Forest In Blood est un groupe parisien formé en 1998 qui nous revient aujourd’hui avec Pirates, son… second album! Dans sa bio, le groupe note s’être formé l’année où l’équipe de France de foot devint championne du monde. Nous ne pourrons que remarquer que ce second album arrive alors que la France a remporté sa seconde étoile… Y a t-il un lien de cause à effet? Rien n’est moins sûr tant les goûts musicaux de nos joueurs sont à l’opposé de ce que nous propose Forest in Blood qui puise son inspiration dans le thrash de Slayer ou de Metallica (certains éclairs rouge sang de la pochette ressemblent à s’y méprendre au M des Horsemen…) et dans le hardcore d’un Hatebreed débridé. Les rythmiques sont d’une réelles efficacité, de celle qui fait taper du pied, et si je dois relever un défaut, c’est la redondance des guitares. Les riffs, à quelques exceptions près, semblent se répéter, parfois (écoutez les intros de My dues et Black parrot) même être identiques. Pourtant, ça marche, et le chant enragé provenant de la gorge profonde de Eric Florentin accompagne avec une brutalité défouloir les guitares rageuses de Barthélémy Vaudon et Hervé Marguet. La section rythmique, jamais en reste est à l’avenant (la basse vrombissante de Pierre Acedo soutient la batterie guerrière de Cédric Sénéchal). Heureusement, FIB nous offre également quelques intermèdes plus légers bien que pas forcément indispensable. Qui s’étonnera dès lors de lire que la production est signée de l’incontournable Francis Caste, un des meilleurs producteurs metal de son temps? Pirates est un de ces albums qui risque fort de prendre toute sa mesure sur scène. A bon entendeur…

DROP DEAD: Mayhem Inc.

Hard rock, France ( Autoproduction, 2018)

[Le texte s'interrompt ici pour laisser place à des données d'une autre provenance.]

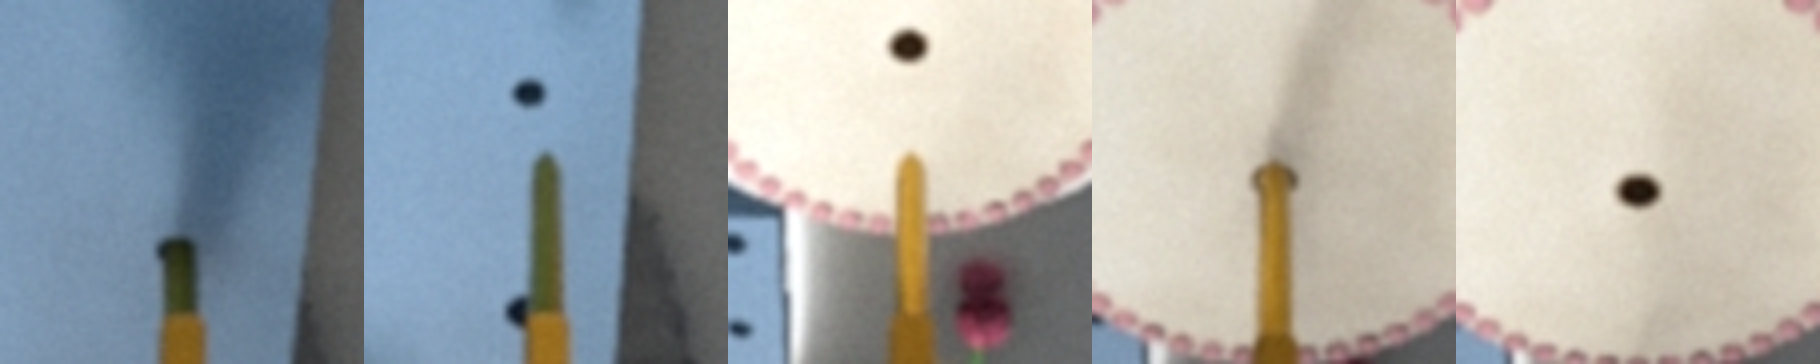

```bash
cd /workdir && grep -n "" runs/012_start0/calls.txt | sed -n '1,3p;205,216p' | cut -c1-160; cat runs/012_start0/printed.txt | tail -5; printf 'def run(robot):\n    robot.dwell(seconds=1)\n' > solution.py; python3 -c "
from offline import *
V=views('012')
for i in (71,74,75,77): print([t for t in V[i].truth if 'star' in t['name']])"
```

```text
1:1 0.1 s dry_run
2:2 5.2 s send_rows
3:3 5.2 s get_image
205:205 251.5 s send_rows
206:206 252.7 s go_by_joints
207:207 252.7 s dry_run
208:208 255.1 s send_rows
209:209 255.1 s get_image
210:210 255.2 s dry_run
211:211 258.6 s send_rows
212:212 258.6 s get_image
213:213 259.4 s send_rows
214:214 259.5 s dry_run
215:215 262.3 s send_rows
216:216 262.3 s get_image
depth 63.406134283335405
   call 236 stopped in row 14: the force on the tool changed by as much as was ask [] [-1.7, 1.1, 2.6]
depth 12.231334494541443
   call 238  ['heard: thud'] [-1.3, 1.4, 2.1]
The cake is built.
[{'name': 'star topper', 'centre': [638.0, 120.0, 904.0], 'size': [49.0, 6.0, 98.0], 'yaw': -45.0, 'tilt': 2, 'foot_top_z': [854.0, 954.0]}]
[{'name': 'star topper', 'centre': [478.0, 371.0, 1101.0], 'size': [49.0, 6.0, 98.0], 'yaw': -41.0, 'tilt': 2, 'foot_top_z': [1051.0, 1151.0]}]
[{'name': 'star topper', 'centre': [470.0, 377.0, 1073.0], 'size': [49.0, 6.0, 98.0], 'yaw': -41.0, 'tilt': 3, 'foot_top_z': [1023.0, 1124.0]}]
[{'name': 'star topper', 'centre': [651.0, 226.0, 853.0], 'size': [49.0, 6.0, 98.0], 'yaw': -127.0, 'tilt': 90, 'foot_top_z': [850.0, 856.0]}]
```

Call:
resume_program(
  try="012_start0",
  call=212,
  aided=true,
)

Les amateurs de hard rock un peu vintage et glam vont être aux anges. Des guitares qui crissent, des riffs entraînants, une rythmique franche et directe, une voix forgée aux clopes et au whisky… Voilà quelques uns des ingrédients qu’on retrouve tout au long de ce Mayhem Inc., le nouvel album des Français de Drop Dead. Le groupe puise son inspirations dans le gros son du southern rock, dans l’irrévérence du punk, un peu de tendresse ci et là, et s’amuse avec ce qui fit les beaux jours des 80’s et une partie des 90’s, version heavy ou grunge américains. Sans aucun doute, d’ailleurs, le quatuor lorgne-t-il secrètement vers de lointaines terres outre-Atlantique. Drop Dead réserve même quelques surprises et étonnement comme ce Anarchy qu’on aurait, a priori, imaginé violent. Mais non, c’est le contraire. Les Taste of money, Fuck you (I’m a rock star), Path to the reason et autres High school font taper du pied, inlassablement. L’ensemble est attirant, séduisant même, et ne laisse pas indifférent l’amateur de riffs couillus, d’effets wah wah et de morceaux francs et directs. Un album à découvrir, et un groupe prometteur à soutenir.